Similarly, in Miami, players are taking cuts to take their talents to South Beach. Former star-turned-amateur-sumo-wrestler Eddy Curry is making just over a million a year, and title-starved veteran Shane Battier signed up with the Heat this offseason for what might be his last chance at a championship.
Still, poll basketball fans around the country, and the answer will remain the same. The Clippers are fun, and the Heat are pretentious. And I think I have it figured out.
As sports fans, we obviously want one thing for our teams above all else: to win. We like to think that the players we root for have that as their number one goal as well. That might not always be the case, but that’s a different argument entirely.
On the court, we want our players to fight as hard as they can, leave it all on the line and live up to every other cliché that fits the given circumstances. If you cheat, we deride you. If you try to skirt the rules, we judge you. If you try to gain an unfair competitive advantage, we don’t trust you. Hence the difference between the Clips and the Heat.
Two summers ago, LeBron, Chris Bosh, and Wade colluded—details of which are still a bit fuzzy—to create a super-team of three of the top players in the NBA. Technically, nothing they did was against the rules. But by maneuvering around the free agency minefield, the Heat were the first team to be constructed by the playersrather than the agents and general managers. One would think that this radical construction would make us more likely to support them. By taking control of their own destiny, they could be America’s team. But instead, everything about the Heat’s creation felt contrived, from the meetings James held where prospective suitors wooed him like a contestant on The Bachelor, to the welcoming ceremony where the theatrics rivaled that of a Madonna halftime show. (Sadly, no slack-lining dancers.)
In L.A., you could literally watch the genuine enthusiasm of players Griffin and DeAndre Jordan as they learned the news that Paul would soon be joining them. The two big men were caught on tape celebrating when they learned the All-Star point guard was headed west. Griffin even coined the term “Lob City” amidst the chaos, effectively ending the careers of at least three marketing interns before they even started. Yes, NBA Commissioner and Supreme Ruler David Stern did make a slightly-more-than-questionable decision by vetoing the trade that would have sent Paul to the other Staples Center locker room, but the point is this: The Clips were born in the same fashion that every other contender has been before—organically, through trades and smart drafting, with a few brilliant free-agent signings mixed in.
Does it make sense for us to hate the Heat? No, not really. Personally, I can’t stand LeBron for the arrogant way he rebuked Cleveland, all for an easy road to a championship. But should we hate the Heat for exploiting a loophole? It’s essentially the same argument that pundits make against Republican candidate Mitt Romney. The man is celebrated for being a shrewd businessman, but chastised for using his understanding of the tax code to reap personal gains. We want people to succeed in America, but we can’t stand if their knowledge of the system swings the odds too far in their favor.

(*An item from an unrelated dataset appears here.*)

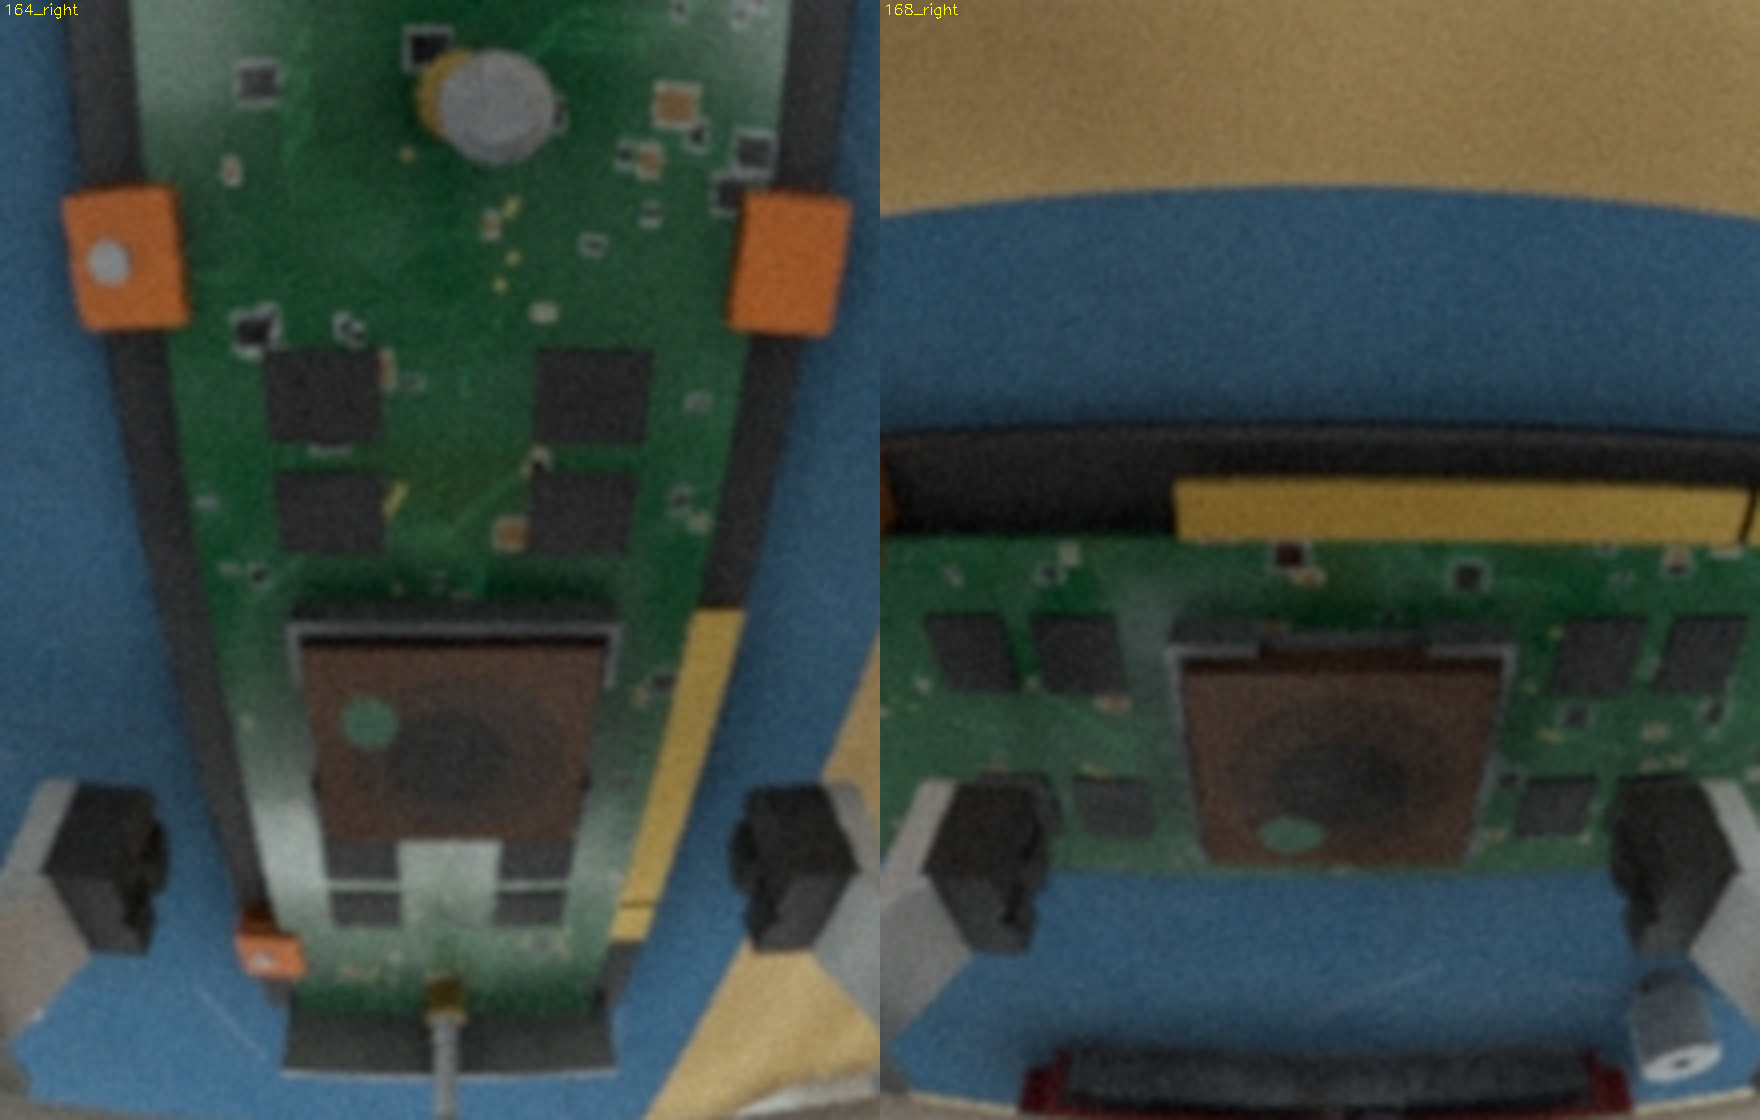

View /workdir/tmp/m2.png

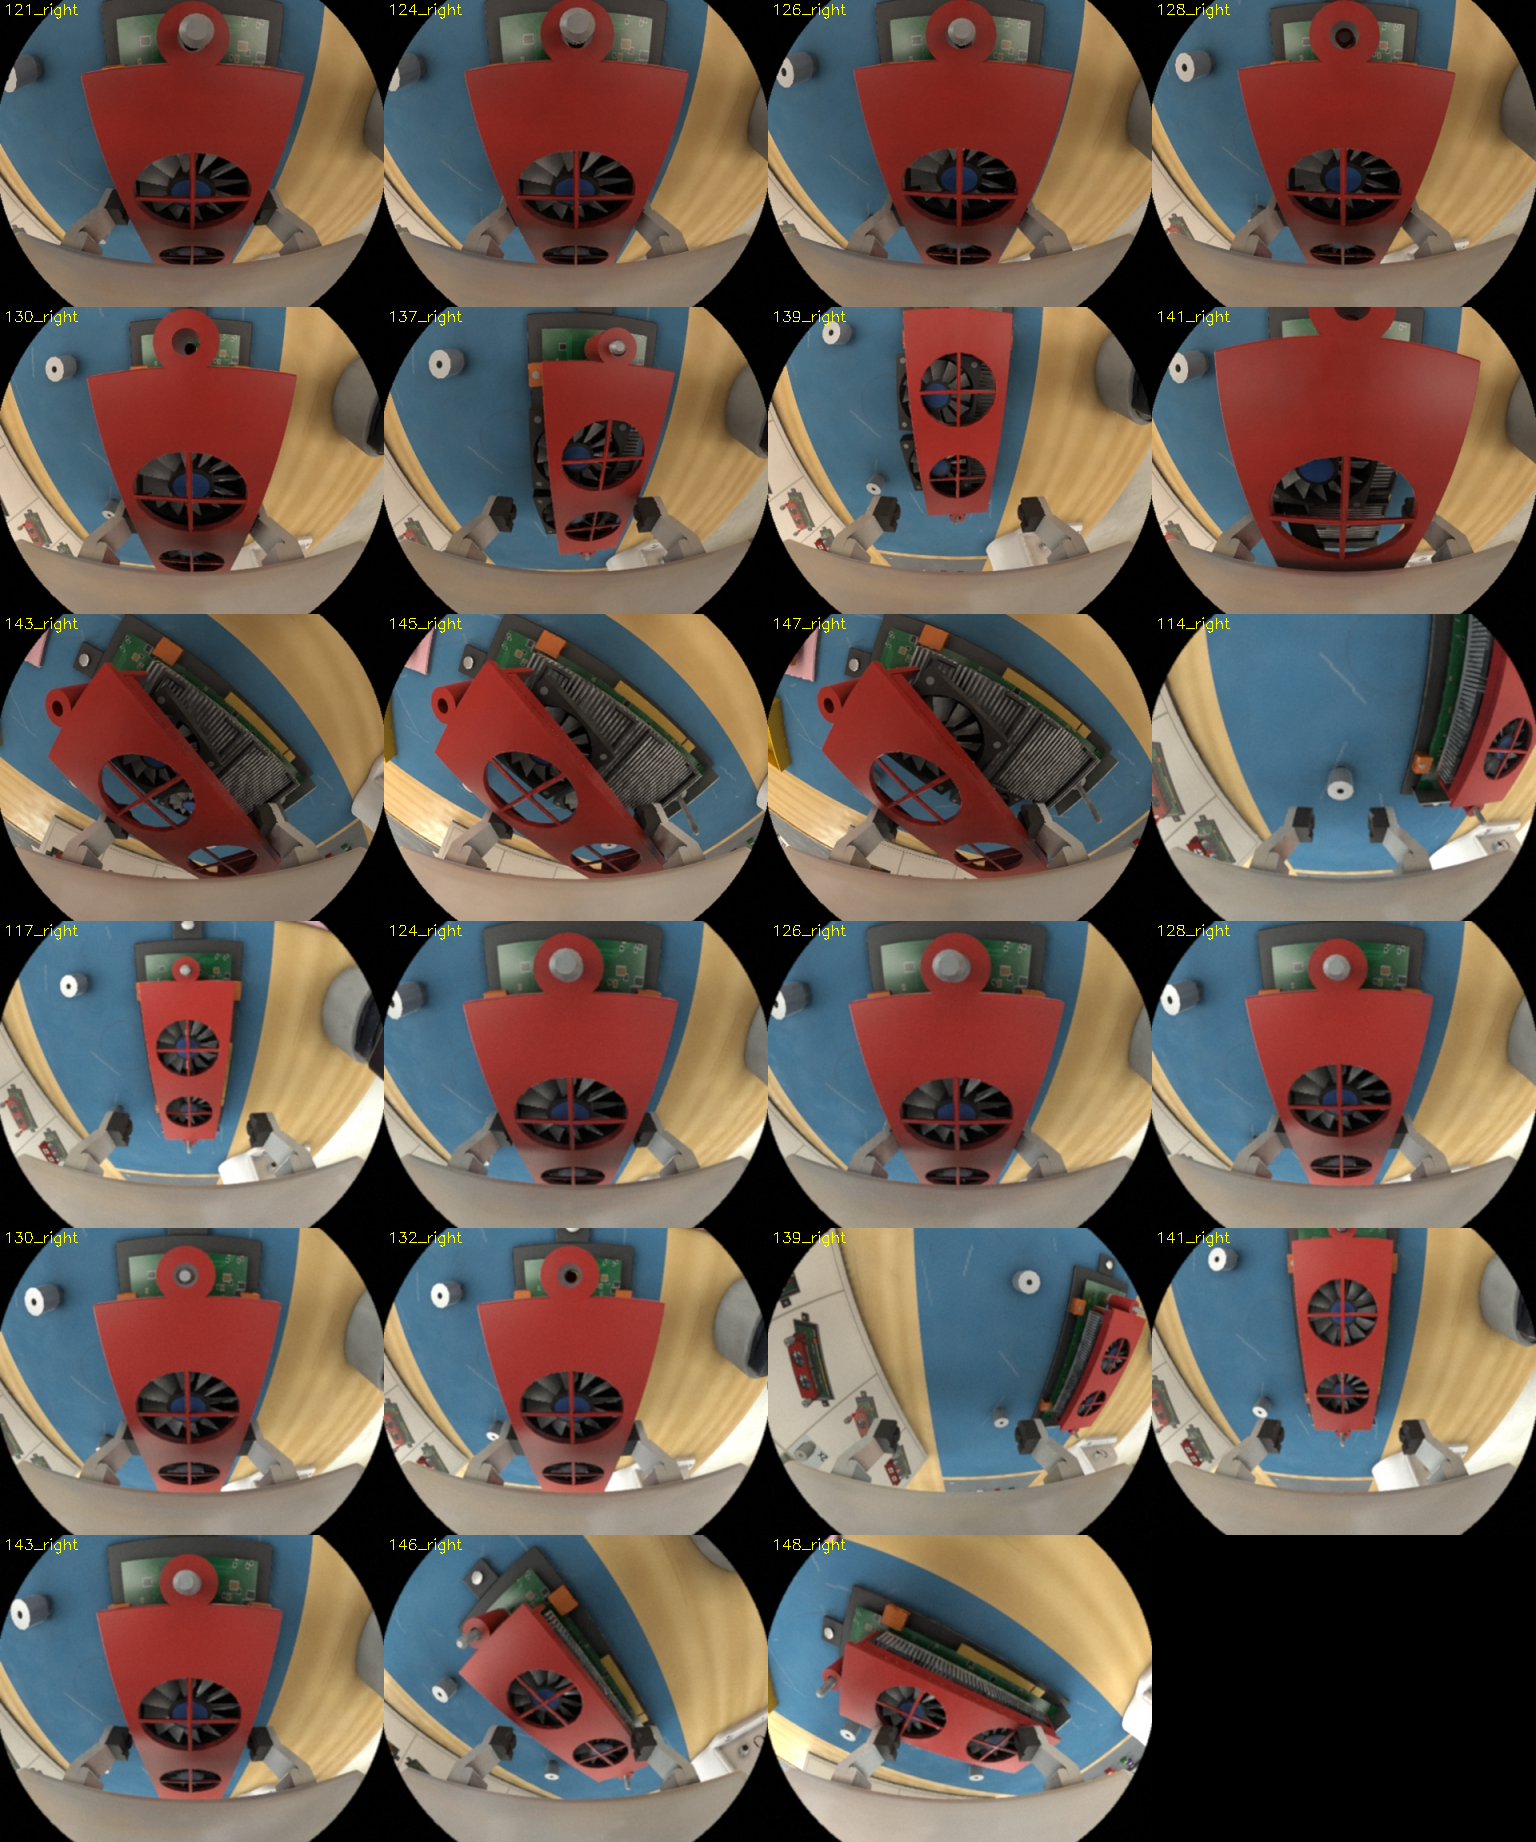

Who knows the true reason why everyone hates the Heat? Maybe people just resent LeBron for not accepting the fact he’s losing his hair. Maybe the idea of Chris Bosh holding up the Finals trophy is far too terrifying for any NBA fan to visualize. I don’t know. But I do know one thing. Since my Celtics won’t be winning anything this year, I’m pulling for the Clip Show this year.
Lob City trick, Lob Lob City trick.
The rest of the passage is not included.